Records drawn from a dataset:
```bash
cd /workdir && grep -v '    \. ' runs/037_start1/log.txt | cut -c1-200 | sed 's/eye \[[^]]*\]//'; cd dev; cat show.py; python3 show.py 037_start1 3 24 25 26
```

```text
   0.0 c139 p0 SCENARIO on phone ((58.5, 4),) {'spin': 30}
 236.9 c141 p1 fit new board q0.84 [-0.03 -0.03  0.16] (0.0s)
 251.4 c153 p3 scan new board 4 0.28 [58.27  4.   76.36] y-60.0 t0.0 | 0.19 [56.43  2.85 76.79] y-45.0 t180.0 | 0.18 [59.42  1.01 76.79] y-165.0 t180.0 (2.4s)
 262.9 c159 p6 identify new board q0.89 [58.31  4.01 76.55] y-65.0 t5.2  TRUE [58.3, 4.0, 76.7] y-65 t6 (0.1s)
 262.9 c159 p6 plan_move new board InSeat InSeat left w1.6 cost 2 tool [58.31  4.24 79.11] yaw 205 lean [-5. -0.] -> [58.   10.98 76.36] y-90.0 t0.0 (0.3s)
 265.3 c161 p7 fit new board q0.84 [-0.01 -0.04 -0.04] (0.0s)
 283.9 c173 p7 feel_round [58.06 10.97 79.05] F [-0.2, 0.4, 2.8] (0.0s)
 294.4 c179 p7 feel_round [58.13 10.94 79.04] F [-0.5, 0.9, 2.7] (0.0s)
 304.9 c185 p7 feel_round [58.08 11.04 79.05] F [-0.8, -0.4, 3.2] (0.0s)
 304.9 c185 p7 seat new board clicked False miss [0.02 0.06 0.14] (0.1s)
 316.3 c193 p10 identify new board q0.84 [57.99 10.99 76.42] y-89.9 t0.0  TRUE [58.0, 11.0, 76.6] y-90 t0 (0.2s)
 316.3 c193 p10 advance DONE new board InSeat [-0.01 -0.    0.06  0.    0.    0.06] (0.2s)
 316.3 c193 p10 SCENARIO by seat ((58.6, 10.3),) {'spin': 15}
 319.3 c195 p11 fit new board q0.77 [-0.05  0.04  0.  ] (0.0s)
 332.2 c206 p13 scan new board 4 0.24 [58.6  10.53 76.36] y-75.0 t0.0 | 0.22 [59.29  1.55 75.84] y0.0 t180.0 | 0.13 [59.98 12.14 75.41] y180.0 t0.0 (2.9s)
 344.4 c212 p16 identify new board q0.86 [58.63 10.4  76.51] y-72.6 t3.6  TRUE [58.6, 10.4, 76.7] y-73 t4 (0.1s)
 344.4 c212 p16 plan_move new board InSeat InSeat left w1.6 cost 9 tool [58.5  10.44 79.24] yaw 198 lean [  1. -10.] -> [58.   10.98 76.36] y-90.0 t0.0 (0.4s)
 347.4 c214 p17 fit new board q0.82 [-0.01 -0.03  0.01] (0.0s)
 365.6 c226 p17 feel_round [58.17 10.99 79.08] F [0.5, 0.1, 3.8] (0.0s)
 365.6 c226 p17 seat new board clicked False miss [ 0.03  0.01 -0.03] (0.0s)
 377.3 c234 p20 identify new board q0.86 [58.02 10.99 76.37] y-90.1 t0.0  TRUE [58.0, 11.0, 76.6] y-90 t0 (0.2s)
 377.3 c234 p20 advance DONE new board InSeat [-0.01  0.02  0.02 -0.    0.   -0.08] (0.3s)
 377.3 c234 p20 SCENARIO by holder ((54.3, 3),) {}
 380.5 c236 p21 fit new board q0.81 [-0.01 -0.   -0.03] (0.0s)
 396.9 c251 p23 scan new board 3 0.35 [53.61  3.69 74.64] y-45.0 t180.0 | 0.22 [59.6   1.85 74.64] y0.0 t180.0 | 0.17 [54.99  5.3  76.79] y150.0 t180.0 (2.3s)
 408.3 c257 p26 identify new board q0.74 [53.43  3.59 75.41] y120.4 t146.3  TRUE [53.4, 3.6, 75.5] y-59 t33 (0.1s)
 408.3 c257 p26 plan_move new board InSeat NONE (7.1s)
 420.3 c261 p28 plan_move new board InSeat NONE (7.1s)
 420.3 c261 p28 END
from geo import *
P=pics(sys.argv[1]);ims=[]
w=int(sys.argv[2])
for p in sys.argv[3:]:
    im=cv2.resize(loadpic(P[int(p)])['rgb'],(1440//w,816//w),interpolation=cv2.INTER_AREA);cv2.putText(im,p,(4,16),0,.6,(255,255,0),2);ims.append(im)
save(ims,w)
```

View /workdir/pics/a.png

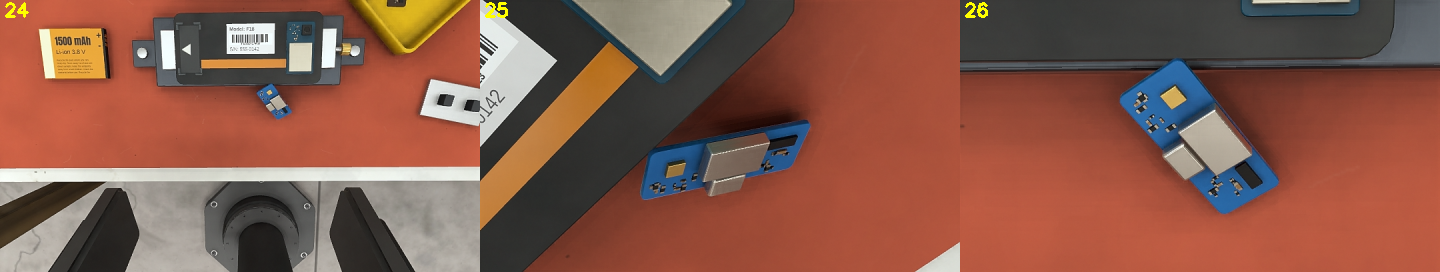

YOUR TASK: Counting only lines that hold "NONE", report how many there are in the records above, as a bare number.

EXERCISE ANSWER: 2